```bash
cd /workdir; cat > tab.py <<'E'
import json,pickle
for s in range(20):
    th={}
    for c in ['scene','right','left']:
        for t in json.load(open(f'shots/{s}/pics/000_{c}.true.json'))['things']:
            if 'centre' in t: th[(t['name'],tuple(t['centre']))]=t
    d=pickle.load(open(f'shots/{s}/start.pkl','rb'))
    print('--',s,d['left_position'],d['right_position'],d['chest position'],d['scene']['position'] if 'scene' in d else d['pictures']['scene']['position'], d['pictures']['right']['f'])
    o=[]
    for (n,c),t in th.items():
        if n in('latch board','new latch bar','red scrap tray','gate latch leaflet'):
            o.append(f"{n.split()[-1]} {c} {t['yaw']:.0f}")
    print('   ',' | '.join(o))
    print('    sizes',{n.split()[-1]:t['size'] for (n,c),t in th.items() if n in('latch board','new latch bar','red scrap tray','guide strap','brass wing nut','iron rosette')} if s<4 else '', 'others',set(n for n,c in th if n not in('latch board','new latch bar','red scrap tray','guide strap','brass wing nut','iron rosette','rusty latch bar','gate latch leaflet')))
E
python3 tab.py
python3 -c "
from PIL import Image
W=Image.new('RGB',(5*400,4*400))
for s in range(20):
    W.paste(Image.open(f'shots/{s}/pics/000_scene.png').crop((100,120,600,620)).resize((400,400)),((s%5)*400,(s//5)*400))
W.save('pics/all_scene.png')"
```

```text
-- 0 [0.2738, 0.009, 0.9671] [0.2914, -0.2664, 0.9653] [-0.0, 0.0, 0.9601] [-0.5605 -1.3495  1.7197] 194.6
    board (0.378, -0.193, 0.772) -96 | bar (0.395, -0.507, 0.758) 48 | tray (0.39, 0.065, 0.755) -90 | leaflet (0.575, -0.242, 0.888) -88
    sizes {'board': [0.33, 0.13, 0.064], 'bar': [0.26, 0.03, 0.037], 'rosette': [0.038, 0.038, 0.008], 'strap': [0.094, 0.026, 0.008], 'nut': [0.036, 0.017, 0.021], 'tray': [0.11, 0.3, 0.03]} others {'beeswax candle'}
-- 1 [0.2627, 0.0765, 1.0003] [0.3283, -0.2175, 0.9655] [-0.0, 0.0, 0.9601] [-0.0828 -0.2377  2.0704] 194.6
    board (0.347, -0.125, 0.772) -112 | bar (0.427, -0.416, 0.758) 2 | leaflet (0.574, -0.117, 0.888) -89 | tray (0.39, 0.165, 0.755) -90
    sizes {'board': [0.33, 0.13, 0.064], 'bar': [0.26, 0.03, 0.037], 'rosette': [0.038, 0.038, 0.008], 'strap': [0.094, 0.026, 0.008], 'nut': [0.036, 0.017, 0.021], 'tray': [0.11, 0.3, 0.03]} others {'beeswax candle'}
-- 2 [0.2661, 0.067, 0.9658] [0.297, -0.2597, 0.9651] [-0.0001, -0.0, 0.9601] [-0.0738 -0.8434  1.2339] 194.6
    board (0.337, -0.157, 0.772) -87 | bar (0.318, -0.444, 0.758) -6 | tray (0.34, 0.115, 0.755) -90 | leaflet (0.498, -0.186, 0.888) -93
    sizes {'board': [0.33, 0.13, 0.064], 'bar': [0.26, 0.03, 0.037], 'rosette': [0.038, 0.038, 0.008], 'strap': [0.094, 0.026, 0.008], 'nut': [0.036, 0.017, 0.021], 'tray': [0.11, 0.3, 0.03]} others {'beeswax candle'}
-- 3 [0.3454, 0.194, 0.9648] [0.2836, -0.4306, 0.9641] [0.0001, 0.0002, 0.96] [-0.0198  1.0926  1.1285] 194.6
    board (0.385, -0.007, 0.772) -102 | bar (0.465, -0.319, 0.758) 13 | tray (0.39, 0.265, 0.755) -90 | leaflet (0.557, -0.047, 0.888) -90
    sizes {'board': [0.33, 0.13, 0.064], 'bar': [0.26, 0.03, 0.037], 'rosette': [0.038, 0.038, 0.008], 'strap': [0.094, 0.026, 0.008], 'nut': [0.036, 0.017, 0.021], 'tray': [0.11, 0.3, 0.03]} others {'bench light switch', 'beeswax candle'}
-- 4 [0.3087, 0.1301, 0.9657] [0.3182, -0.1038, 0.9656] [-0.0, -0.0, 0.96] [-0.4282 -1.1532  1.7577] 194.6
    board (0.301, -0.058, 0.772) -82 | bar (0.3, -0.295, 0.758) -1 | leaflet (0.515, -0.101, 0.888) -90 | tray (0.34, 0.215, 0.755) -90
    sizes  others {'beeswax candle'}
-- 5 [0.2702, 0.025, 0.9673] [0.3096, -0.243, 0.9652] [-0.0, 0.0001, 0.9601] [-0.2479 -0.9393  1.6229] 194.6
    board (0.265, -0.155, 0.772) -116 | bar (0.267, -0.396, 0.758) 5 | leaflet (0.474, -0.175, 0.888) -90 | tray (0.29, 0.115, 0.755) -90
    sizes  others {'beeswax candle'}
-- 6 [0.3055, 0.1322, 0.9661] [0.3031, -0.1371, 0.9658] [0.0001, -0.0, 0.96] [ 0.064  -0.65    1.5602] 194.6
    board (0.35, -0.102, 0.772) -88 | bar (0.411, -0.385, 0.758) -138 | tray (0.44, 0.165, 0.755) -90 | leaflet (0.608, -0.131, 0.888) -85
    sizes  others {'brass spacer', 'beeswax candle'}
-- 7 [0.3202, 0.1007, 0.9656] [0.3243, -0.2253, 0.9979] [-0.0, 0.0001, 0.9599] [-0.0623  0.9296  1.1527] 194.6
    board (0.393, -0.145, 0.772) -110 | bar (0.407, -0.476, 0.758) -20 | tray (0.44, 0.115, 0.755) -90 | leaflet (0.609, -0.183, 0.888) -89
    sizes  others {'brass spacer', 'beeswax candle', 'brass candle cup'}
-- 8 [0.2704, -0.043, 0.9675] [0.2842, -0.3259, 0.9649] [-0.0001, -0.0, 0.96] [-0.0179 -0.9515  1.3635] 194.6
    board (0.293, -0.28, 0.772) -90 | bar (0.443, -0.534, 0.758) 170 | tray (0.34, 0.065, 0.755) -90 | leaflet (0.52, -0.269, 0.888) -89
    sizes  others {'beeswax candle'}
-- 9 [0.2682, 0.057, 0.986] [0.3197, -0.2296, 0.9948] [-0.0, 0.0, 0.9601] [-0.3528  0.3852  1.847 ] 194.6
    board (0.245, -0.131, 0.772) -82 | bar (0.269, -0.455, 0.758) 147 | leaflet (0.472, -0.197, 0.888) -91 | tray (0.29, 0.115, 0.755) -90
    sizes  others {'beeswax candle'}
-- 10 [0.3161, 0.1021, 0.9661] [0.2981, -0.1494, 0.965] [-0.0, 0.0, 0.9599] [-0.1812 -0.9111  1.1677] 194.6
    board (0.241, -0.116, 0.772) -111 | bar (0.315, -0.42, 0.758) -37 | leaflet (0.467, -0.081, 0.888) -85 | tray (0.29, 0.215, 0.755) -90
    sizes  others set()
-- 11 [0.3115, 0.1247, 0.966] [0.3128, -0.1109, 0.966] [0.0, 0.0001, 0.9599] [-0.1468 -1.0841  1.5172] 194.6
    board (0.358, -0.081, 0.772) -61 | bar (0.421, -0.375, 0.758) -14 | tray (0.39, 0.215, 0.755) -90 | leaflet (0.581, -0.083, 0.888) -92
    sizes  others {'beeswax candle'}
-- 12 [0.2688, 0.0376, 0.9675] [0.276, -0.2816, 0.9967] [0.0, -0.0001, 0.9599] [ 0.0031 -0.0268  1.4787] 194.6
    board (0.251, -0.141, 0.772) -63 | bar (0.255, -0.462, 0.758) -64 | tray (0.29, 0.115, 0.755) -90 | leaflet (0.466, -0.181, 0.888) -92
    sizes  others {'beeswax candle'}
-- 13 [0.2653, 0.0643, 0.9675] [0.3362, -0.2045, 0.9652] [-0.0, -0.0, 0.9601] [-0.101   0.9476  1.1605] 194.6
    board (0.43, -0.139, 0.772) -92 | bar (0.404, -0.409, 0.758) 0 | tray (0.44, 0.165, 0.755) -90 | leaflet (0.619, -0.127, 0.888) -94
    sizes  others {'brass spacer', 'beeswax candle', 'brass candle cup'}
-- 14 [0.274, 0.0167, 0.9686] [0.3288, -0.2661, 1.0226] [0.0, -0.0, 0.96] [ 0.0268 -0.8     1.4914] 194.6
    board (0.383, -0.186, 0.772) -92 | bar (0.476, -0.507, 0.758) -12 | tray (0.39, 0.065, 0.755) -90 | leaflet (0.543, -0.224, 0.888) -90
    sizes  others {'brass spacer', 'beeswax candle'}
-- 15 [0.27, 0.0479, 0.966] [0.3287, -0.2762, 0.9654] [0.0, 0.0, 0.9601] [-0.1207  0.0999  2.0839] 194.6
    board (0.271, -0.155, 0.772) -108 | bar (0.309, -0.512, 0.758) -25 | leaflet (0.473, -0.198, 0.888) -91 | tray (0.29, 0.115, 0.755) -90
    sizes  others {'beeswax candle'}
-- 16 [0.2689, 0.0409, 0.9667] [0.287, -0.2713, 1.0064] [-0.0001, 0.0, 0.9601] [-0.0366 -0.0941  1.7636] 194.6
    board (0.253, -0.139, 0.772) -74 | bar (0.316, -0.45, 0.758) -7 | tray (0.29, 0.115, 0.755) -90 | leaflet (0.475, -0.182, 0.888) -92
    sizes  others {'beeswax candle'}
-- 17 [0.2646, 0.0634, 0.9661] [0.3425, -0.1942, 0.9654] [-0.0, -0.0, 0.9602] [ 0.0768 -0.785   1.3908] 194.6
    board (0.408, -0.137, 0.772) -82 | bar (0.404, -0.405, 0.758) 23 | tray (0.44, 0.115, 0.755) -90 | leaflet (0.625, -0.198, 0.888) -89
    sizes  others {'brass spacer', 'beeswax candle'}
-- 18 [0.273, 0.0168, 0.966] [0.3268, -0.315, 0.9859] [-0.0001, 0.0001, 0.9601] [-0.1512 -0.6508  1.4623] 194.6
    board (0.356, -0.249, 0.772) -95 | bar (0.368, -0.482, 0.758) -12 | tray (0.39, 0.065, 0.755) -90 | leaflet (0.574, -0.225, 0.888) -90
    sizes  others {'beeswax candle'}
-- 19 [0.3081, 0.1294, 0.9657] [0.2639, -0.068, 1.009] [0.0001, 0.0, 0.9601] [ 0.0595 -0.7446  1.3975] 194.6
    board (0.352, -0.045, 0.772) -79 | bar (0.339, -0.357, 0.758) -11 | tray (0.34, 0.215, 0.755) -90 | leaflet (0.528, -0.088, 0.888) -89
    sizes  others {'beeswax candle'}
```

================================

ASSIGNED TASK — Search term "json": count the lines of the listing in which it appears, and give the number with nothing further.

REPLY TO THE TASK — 2